Jeder dritte Deutsche erkennt Falschnachrichten nicht, hält sie für eine echte Information. Das ist das Ergebnis einer Online-Befragung von 4.000 Teilnehmern über 18 Jahren durch die Denkfabrik "Stiftung Neue Verantwortung". Fake News sind also auch in Demokratien mit hohen Bildungsstandards ein echtes Problem. Für diese Erkenntnis genügt eigentlich schon der tägliche Blick in die sozialen Netzwerke: Dort wimmelt es nur so von falschen Behauptungen, Gerüchten sowie bewusster Desinformation - die meisten davon inzwischen zur COVID-19-Pandemie und den Impfungen. Kein Wunder also, dass zwei Drittel der DW Faktencheck-Beiträge 2021 diesem Thema gewidmet waren. Hier unsere Auswahl von zehn der krassesten Fakes, die in diesem Jahr viral gingen. 

Nein, Corona-Impfungen machen Frauen nicht unfruchtbar

In zahlreichen Videos oder Meldungen wurde behauptet, dass sich die nach der Impfung gebildeten Antikörper nicht nur an das Spike-Protein des Coronavirus, sondern auch an ein ähnliches Protein namens Syncytin-1 heften können. Dieses Protein spielt eine Rolle beim Aufbau der Plazenta in der Gebärmutter. Werde dieses Protein durch die Immunantwort nach der Impfung gehemmt, führe dies zu Unfruchtbarkeit, so die Argumentation. Aber das ist falsch. 

Die DW stellte mithilfe von Udo Markert, Leiter des Plazentalabors am Universitätsklinikum Jena, in einem Faktencheck fest, dass die Ähnlichkeit der beiden Proteine viel zu gering ist, um die Unfruchtbarkeit als Folge der Impfung zu verursachen.

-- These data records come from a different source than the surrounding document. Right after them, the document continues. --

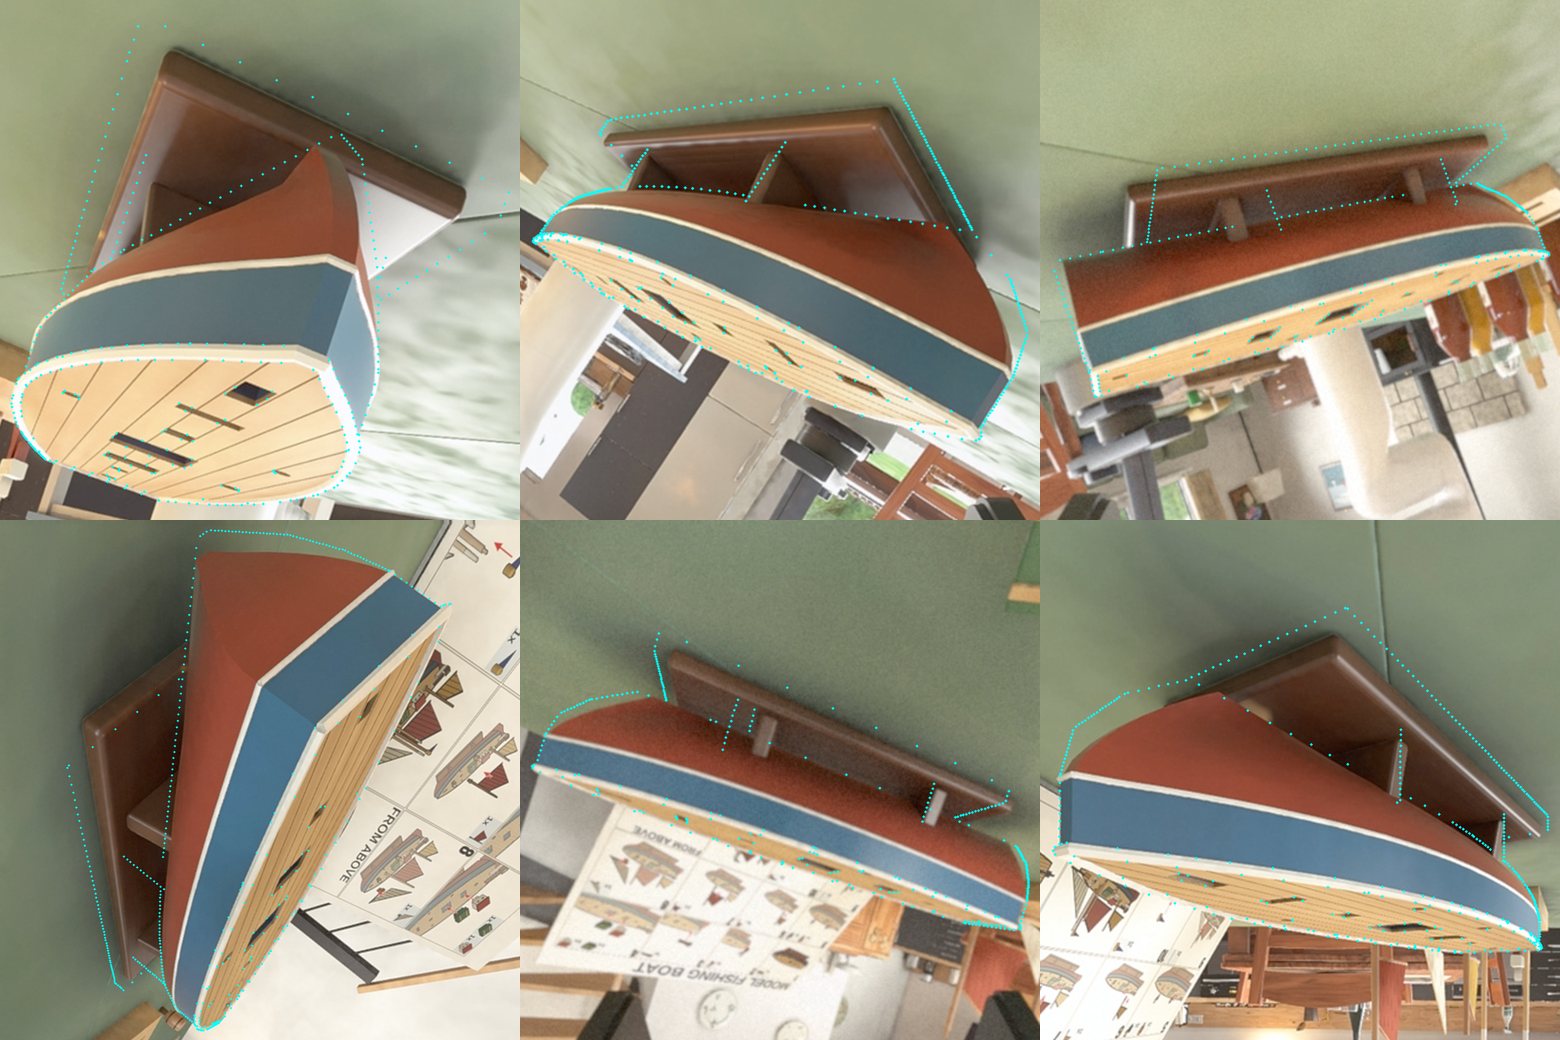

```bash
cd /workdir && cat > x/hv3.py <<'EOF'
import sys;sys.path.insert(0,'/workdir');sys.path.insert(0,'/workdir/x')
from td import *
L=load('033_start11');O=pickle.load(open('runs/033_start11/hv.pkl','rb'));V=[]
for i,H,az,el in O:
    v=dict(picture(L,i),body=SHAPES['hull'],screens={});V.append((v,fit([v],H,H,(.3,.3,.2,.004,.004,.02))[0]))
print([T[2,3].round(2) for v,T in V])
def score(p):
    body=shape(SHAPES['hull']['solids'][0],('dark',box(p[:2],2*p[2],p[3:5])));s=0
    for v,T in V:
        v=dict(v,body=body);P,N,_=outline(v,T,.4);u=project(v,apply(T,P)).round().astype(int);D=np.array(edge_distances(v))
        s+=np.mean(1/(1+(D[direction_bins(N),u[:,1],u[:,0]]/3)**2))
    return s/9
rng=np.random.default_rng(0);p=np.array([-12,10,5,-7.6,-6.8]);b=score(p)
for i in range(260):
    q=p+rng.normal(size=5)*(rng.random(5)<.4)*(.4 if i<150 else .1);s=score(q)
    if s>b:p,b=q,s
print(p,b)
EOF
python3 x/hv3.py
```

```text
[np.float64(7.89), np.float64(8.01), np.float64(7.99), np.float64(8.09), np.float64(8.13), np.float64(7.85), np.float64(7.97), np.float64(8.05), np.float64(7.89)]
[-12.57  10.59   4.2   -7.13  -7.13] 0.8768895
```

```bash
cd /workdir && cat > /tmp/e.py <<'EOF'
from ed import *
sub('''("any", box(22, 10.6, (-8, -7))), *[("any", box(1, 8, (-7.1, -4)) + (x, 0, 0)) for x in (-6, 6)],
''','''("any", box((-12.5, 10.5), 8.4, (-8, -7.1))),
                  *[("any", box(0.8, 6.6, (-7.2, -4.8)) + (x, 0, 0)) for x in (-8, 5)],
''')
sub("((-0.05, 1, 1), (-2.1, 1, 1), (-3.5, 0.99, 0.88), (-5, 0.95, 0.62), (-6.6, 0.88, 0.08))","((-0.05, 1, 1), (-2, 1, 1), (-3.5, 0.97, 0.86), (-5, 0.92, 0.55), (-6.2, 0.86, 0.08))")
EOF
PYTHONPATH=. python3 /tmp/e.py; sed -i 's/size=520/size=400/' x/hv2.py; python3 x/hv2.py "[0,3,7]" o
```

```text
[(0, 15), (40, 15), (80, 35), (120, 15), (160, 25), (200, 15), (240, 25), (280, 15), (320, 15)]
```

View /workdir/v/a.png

Den Zusammenhang zwischen der Corona-Impfung und der Fruchtbarkeit haben auch die Wissenschaftler der British Fertility Society ausgeschlossen. 

Nein, die Impfstoffe haben die Delta-Variante nicht verursacht

Angesichts der Verbreitung neuer Varianten des Coronavirus wie Delta oder Omikron mehren sich die Behauptungen, dass solche Entwicklung von den durchgeführten Impfungen begünstigt wird. Das Faktencheck-Team hat sich mit der Entstehung der Virus-Varianten ausführlich auseinandergesetzt. Fazit: Die Viren mutieren ständigund die stärkere Variante, die beispielsweise infektiöser ist, setzt sich in der Regel durch. Dabei sind es nach Meinung führender Virologen nicht die Geimpften, die die neuen Varianten des Virus ausbrüten oder entstehen lassen, sondern die infizierten Ungeimpften mit geschwächter Immunabwehr in den Ländern mit der niedrigen Impfquote.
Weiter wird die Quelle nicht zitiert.